We all know that there is never a fixed arithmetic formula between the cost of producing, and transporting, the goods and services sold to us and the prices charged for them … sellers charge what they can get, and if we don’t do a good job of figuring out the true cost, which can be hard to do, chances are they are building in a hefty margin.

But the margin is only one hidden cost. There’s other hidden costs baked into the COGS by the supplier, some of which even they may not be aware of. But if you want to bring costs down, you have to find them. So where do you look?
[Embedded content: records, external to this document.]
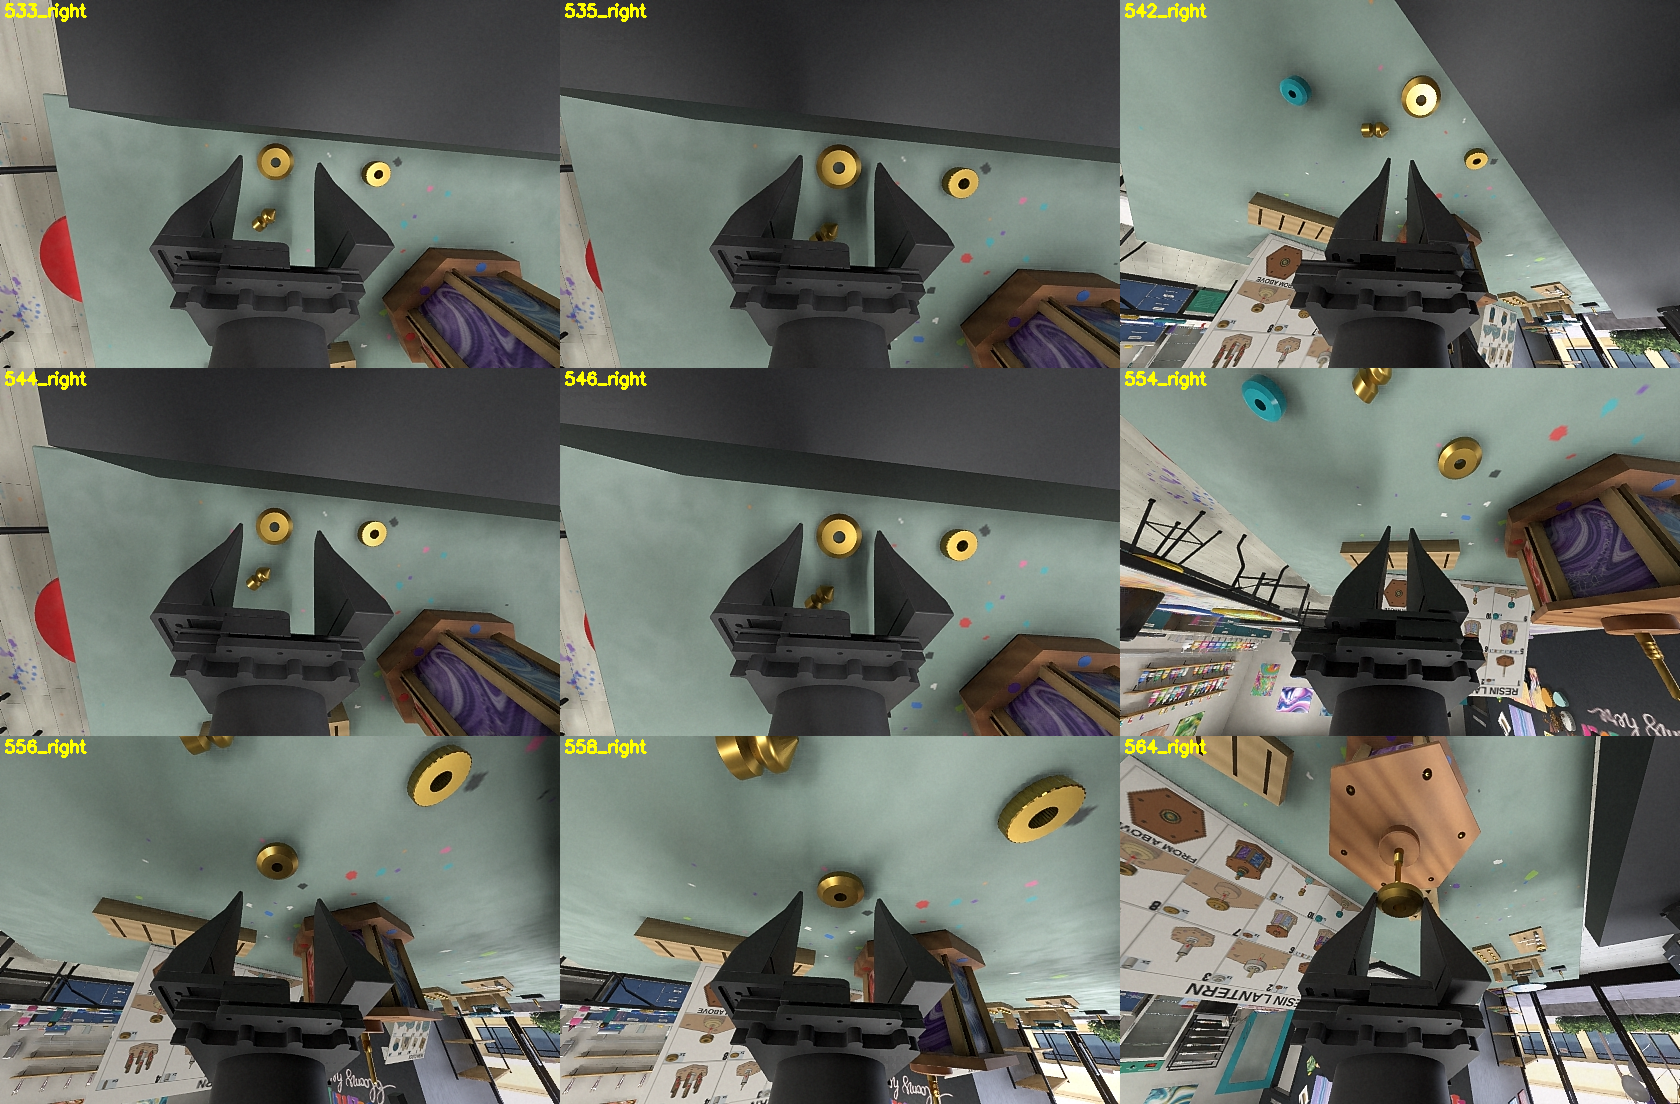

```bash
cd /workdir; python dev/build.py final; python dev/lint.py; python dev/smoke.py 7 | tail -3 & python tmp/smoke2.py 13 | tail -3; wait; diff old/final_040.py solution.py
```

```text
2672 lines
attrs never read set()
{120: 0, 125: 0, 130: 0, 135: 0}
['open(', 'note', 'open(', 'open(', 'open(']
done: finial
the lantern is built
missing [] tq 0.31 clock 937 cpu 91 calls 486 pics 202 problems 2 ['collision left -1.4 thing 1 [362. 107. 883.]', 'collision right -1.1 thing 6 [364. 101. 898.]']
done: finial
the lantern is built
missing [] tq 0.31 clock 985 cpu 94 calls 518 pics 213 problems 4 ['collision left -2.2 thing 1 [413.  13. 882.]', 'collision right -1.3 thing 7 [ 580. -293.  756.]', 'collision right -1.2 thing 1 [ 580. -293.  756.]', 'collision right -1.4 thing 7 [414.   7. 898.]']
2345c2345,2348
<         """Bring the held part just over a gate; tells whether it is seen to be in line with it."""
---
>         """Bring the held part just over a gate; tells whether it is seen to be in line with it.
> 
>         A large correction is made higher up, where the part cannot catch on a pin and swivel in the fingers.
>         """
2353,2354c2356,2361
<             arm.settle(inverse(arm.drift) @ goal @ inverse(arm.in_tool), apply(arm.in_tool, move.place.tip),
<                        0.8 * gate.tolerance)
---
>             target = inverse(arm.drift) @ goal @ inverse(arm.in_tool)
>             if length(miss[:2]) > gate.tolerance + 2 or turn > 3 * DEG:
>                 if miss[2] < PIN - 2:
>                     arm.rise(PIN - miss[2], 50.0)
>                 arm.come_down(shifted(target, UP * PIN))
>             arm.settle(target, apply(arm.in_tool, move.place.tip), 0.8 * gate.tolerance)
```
Start by investigating each of the main production costs:

  • raw materials — what are your T1 suppliers paying to the T2 suppliers
  • energy — production always requires energy … but there isn’t always one rate
  • labour — if there is temp labour / contract labour involved, is it market rate
  • overhead costs — facilities, financing, etc. — these could be fixed, or they could not … for example, if the supplier has to borrow to fund operations until they get paid, what interest rate are they paying … and how does it compare to your rate? might be cheaper for you to pay them early in exchange for a discount that exceeds your cost of capital

That’s how you them. So what do you do next?

Come up with a plan to address any costs that look high:

  • if material costs are too high, can you buy on behalf of suppliers at a better rate? can you find alternative materials?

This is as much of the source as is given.